Certain FFIO conditions remain in underflow as discovered may affect TPTR flag by setting RWIC the ADCOSTAT/USTAT or simply draining the FIFO prior to clearing status after the POP events. Other cases FIFO must be drained and ADCOSTAT/USTAT set or the POP fails to copy any data into the C+ array step 0 when PWM0 GEN0 is the trigger source. Clearing the ADCOSTAT/USTAT was part of why ratio metric current slope was impossible to achieve being the TPTR froze up on SS1 or SS2 even when GPTM the trigger source. Guessing that caused perpetual underflows not being reported in the ADCUSTAT flag event even when ADCSequenceDataGet() was being called. It remains unclear why only SS1 and SS2 in ADC0/1 have TPTR issue when  SS0/SS3 do not when TPTR  USTAT was being cleared each interrupt cycle. 

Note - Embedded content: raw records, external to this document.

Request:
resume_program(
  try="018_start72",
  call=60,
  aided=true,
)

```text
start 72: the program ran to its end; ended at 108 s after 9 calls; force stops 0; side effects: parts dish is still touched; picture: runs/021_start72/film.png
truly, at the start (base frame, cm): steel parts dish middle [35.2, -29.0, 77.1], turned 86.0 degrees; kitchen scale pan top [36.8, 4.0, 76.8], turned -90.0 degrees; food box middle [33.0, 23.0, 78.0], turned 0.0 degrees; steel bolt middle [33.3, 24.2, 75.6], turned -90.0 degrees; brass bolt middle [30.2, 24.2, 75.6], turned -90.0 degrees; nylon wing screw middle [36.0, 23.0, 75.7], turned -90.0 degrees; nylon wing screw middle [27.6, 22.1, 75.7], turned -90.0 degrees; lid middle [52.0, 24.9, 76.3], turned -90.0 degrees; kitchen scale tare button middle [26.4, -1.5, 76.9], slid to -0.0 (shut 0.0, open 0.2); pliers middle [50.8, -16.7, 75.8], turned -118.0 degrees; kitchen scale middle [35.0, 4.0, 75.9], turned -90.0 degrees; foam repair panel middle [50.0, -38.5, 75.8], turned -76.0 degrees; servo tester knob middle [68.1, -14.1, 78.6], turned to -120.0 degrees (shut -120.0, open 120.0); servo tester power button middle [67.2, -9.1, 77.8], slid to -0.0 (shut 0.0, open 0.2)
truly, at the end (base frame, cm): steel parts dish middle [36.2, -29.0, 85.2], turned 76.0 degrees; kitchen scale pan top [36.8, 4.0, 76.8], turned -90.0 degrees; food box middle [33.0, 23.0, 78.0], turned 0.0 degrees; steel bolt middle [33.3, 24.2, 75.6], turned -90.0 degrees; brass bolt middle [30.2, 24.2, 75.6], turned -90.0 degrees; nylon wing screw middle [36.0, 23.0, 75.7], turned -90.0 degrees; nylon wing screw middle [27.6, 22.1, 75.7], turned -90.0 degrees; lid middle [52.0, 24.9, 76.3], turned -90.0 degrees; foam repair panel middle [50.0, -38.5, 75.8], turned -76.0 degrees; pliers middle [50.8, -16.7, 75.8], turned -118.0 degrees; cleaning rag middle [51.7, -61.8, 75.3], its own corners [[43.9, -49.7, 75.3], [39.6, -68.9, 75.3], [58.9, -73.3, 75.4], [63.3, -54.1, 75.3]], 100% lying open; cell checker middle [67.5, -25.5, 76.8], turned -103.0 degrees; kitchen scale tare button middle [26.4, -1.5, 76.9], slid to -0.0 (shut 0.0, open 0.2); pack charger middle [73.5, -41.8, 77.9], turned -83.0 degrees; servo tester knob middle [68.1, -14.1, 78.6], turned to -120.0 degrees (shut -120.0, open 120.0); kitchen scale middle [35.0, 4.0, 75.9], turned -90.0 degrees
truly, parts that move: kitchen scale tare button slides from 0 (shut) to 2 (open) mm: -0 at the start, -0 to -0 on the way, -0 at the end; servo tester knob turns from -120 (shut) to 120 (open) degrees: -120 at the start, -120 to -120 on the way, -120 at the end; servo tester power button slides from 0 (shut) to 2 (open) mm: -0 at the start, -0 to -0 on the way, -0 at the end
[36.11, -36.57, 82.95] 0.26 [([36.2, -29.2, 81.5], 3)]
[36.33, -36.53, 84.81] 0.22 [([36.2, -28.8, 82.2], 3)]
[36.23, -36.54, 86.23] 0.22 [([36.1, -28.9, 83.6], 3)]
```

Seems inconsistent behavior between sequencers where the trigger source speed somehow dictates how the USTAT is handled. Oddly overflow never seems to occur and under flow without TPTR index movement produces POP data results of 0x000. There does not seem to be any control over FIFO writes other than the trigger conversion once the sequencer is enabled. The enabled  sequencers are always sampling the analog channels, not specifically being stated in the datasheet. That seems to be where SS1, SS2 underflow is stemming from. Long as we don't clear the SS1 or SS2 USTAT/OSTAT registers during the END IE interrupt the TPTR moves the index (0x0-0x3) and real time data results occur from sequencer configured channels. Sequentially draining FIFO1/2 and or clearing ADCUSTAT/OSTAT is a typical procedure after POP of all configured sequencers steps has occurred and should not cause perpetual under flows.